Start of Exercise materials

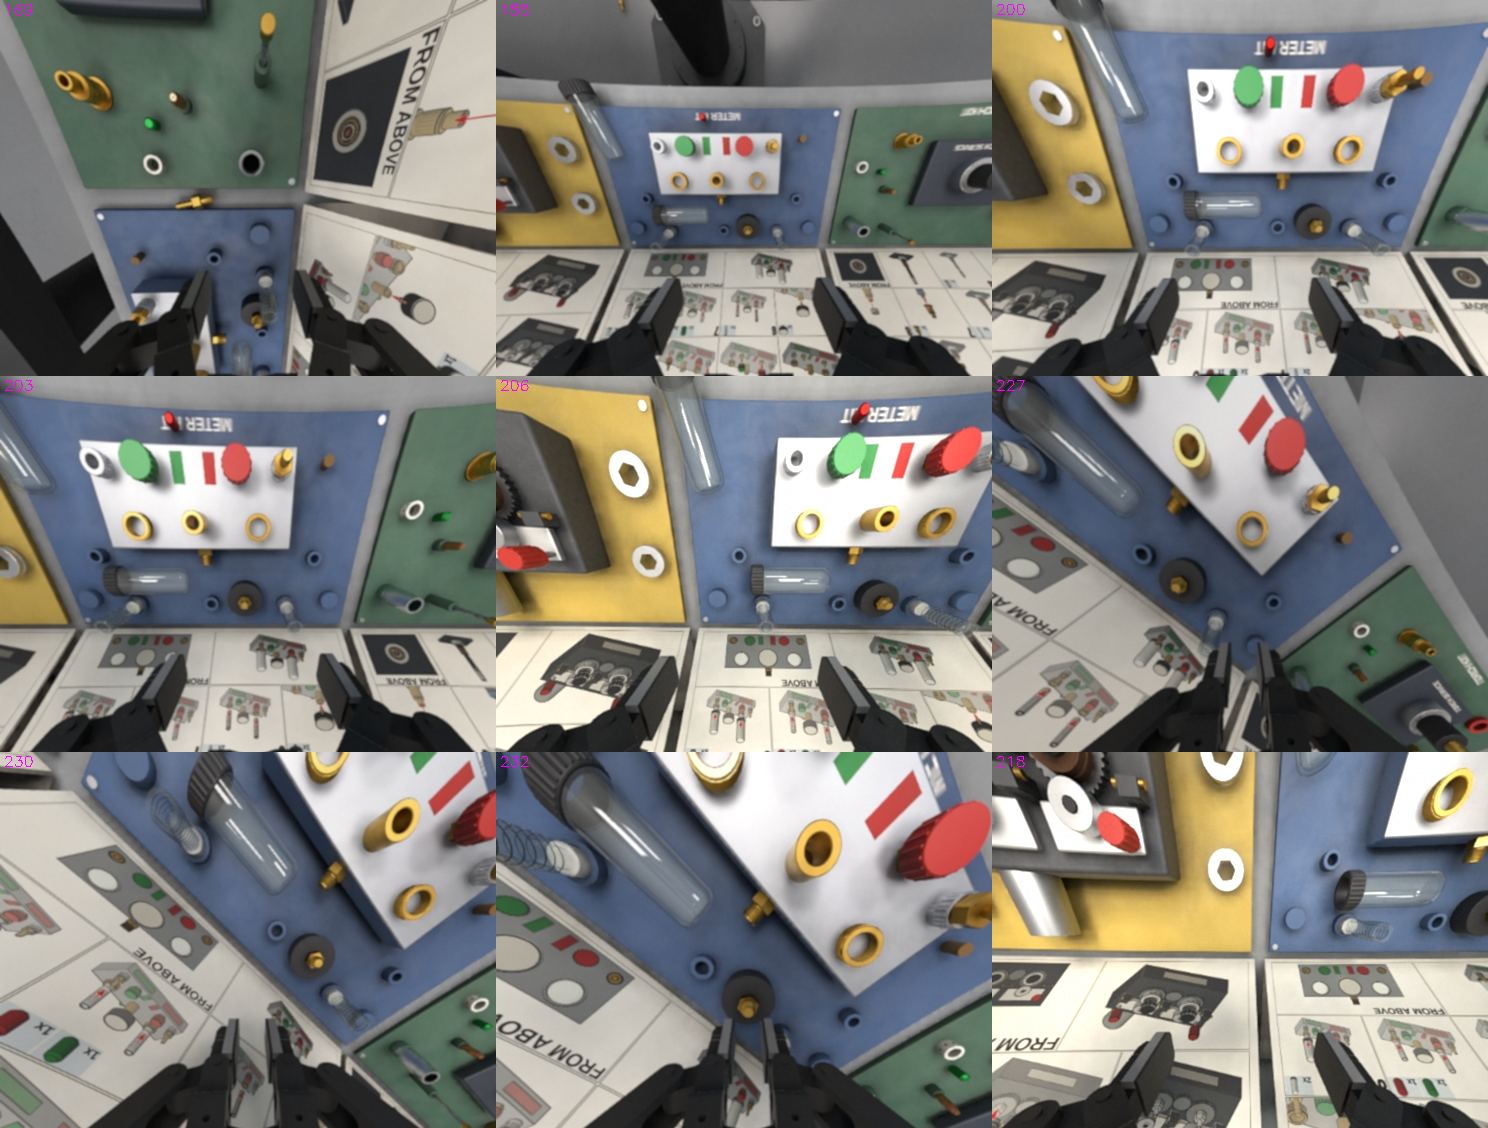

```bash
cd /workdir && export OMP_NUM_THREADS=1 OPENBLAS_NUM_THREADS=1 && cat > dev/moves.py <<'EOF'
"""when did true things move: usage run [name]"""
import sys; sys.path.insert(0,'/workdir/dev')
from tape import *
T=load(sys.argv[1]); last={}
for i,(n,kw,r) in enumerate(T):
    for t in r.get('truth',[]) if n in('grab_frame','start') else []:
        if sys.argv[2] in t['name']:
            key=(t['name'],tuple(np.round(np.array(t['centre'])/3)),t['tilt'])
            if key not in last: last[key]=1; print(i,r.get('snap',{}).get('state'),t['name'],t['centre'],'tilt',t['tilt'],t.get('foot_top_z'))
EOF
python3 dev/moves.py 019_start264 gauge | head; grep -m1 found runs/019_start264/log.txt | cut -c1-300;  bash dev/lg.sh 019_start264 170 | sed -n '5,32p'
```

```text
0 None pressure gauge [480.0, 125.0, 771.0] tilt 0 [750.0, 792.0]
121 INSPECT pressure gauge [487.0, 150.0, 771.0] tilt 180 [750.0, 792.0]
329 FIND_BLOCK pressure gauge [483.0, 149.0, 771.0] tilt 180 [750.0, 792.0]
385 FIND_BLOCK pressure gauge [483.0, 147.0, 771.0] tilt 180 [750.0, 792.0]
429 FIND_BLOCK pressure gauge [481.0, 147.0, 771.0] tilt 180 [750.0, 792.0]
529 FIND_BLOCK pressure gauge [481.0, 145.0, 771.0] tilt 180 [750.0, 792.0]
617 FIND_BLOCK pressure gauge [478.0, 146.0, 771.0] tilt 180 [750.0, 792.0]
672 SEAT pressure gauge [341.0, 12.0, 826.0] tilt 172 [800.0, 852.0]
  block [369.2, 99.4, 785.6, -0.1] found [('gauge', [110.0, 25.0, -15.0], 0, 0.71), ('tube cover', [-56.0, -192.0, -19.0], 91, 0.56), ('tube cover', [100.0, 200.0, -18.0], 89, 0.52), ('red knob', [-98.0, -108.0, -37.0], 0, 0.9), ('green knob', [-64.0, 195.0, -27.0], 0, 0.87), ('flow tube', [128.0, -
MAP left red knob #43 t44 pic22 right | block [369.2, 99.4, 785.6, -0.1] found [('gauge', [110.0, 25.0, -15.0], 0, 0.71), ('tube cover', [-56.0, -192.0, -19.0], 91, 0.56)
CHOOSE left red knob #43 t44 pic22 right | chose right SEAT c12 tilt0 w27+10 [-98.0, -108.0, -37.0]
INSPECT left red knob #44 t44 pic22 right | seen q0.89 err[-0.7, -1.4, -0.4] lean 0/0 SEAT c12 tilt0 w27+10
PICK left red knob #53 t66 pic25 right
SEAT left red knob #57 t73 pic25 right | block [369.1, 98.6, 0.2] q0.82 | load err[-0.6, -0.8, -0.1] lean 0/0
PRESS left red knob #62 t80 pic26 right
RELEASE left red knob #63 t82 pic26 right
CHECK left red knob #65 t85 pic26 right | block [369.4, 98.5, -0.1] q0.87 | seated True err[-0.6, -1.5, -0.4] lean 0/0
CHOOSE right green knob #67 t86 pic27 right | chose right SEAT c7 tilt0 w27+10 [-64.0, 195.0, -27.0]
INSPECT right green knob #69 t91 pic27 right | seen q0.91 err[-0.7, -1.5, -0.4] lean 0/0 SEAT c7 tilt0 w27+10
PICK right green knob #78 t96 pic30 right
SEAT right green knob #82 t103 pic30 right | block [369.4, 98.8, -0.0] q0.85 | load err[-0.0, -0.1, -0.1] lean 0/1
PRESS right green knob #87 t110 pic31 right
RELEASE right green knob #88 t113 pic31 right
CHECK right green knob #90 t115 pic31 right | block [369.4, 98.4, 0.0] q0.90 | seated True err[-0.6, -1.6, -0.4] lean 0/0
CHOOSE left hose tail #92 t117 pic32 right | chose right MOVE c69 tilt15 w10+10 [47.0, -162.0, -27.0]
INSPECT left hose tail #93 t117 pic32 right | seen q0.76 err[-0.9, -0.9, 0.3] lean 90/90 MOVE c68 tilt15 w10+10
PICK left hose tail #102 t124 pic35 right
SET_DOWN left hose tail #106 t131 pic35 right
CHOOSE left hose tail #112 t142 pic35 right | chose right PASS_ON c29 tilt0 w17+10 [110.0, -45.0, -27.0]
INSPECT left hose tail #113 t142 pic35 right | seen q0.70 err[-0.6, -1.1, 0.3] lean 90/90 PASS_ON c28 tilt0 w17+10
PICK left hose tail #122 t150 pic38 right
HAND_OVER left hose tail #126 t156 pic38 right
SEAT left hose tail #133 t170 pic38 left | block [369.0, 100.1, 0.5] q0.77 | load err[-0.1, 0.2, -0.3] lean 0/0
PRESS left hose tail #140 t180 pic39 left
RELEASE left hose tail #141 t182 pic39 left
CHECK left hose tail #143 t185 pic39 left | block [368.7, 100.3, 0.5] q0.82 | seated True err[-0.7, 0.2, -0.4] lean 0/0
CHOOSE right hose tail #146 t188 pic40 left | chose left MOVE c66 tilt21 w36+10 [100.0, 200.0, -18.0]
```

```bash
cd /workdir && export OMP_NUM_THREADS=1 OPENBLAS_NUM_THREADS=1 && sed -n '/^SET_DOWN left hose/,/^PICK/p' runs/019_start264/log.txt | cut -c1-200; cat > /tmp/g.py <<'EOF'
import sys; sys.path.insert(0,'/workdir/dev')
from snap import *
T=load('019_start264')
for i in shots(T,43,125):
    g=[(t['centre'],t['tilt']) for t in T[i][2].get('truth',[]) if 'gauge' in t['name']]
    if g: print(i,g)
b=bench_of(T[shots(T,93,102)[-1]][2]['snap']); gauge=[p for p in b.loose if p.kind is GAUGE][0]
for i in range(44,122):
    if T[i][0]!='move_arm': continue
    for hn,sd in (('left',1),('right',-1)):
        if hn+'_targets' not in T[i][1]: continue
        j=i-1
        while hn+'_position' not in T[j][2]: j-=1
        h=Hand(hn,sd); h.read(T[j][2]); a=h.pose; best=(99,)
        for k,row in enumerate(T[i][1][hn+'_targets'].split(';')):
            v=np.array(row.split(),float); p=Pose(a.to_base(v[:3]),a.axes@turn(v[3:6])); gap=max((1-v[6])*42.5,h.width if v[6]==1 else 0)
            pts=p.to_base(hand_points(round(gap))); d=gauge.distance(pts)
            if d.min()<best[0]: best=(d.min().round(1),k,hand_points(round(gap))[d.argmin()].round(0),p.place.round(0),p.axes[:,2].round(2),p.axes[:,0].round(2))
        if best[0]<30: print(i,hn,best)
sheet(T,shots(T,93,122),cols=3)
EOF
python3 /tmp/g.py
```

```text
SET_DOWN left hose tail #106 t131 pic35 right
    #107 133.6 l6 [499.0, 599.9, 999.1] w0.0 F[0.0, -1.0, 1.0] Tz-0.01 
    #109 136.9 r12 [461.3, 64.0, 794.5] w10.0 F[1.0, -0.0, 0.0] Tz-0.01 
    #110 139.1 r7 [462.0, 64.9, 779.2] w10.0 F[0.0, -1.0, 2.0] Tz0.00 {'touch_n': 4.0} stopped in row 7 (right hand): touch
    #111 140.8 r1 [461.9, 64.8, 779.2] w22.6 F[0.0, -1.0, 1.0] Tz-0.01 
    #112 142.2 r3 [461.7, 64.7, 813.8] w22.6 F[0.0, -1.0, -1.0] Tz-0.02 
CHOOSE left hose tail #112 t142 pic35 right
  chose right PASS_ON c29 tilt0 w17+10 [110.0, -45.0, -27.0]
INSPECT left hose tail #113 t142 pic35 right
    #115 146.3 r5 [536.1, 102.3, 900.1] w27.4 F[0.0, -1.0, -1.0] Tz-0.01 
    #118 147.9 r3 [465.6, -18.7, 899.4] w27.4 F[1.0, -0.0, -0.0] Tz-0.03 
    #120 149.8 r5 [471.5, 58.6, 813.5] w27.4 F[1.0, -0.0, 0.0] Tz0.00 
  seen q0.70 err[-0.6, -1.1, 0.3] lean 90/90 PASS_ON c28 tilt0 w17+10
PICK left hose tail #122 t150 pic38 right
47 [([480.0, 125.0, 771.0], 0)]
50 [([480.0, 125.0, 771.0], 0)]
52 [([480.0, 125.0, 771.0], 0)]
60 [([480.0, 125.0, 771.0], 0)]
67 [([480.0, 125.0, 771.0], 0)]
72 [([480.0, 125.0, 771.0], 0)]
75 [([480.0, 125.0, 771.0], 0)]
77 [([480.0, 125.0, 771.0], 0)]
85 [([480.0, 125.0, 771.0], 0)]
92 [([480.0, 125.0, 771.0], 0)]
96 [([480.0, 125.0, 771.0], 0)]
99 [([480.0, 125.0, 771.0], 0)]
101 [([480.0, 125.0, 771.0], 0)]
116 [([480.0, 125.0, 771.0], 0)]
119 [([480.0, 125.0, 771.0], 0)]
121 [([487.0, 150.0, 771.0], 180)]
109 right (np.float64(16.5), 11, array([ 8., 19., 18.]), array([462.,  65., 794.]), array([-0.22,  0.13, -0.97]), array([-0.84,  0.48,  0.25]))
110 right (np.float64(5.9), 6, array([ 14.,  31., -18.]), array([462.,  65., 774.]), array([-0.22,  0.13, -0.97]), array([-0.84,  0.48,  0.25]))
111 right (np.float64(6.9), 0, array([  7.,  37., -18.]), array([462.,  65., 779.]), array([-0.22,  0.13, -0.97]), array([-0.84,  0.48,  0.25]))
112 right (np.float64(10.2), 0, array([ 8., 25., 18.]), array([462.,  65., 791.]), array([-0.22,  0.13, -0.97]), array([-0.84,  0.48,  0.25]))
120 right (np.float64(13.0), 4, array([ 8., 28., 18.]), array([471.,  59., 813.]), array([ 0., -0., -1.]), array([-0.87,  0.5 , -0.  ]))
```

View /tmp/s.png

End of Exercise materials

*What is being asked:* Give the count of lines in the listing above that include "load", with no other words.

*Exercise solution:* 5